Sakura Quest – 04

The situation they’re facing

winter15-highw Sometimes shows focus on one story at a time, and do either a good or bad job at that. But it’s much rarer that a show will throw 4 or 5 stories up in the air and continue to juggle them all for multiple episodes. But that’s where I’m hoping that Sakura Quest is going after seeing this week’s episode.

Newcomer Know-Nothings

Shiori always deals with the bugs

Inspiration usually comes in unexpected places. This week, Yoshino sees the exquisite ranma that’s in Sanae’s old house while they’re moving her to the dorm house that Yoshino and Maki are living in (I don’t know if Shiori has moved there yet, as hinted last episode). And the fact that Manoyama carving is considered a national treasure is something that, now that the newcomers know about it, they think it’s a good avenue for the promotion of the area. It’s not something that hasn’t been tried before, but I like the way that Mr. Kodata is defending the girls’ autonomy to try whatever ideas they want to try. It’s an attitude that you would think is rare in a show like this, and I wonder how much is due to the speech that Yoshino made last episode, and how much is just the way he usually is. He hasn’t seemed to be someone who needs to be in control, just someone who gets an idea and wants to see it through to the end. And I don’t think he’s ever argued that he has had the best ideas, just that he wants to keep trying things, rather than succumb to the attitude that things are fine and why bother changing them.

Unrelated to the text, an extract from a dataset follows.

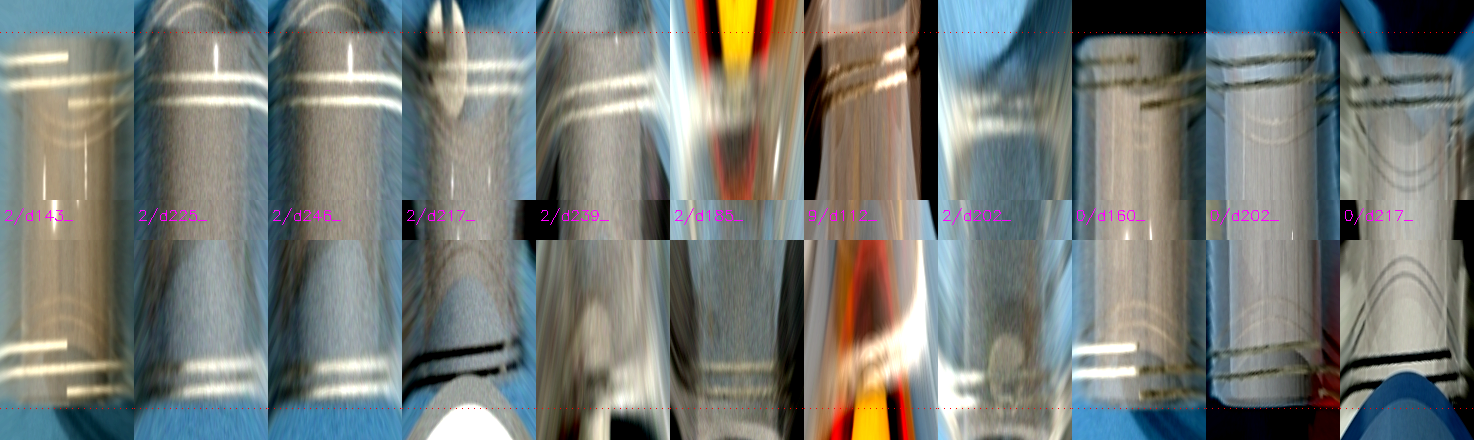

This crazy guy’s things actually work

 

Intersecting with the tradition of wood carving is the future-looking encounter with Doku, the local mechanic / inventor. His hobby is apparently making very future-looking things, like a “real” exoskeleton that he lets them use for moving, after fixing their truck. And the girls tend to get a little focused on this “mixing old and new” thing and come up with the idea of taking Doku’s mechanicals and putting wood carvings on them, to promote Manoyama. And while this gets some support from some of the locals, it really ticks off a few other ones, including Kazushi, the apprentice wood carver.

It looks cool, but not very practical

Running To or Away?

 

A difference in perspective

But more than just being upset about their use of the wood carving, Kazushi is the representative of the kind of person that they are actually trying to appeal to. He has actually moved to the town to participate in something specific to Manoyama. He chose this place for a different reason than the people he’s angry at: Yoshino and Sanae. And his entreaty about that difference really hits home with Sanae, who has been the one who could most be said to have “run away”.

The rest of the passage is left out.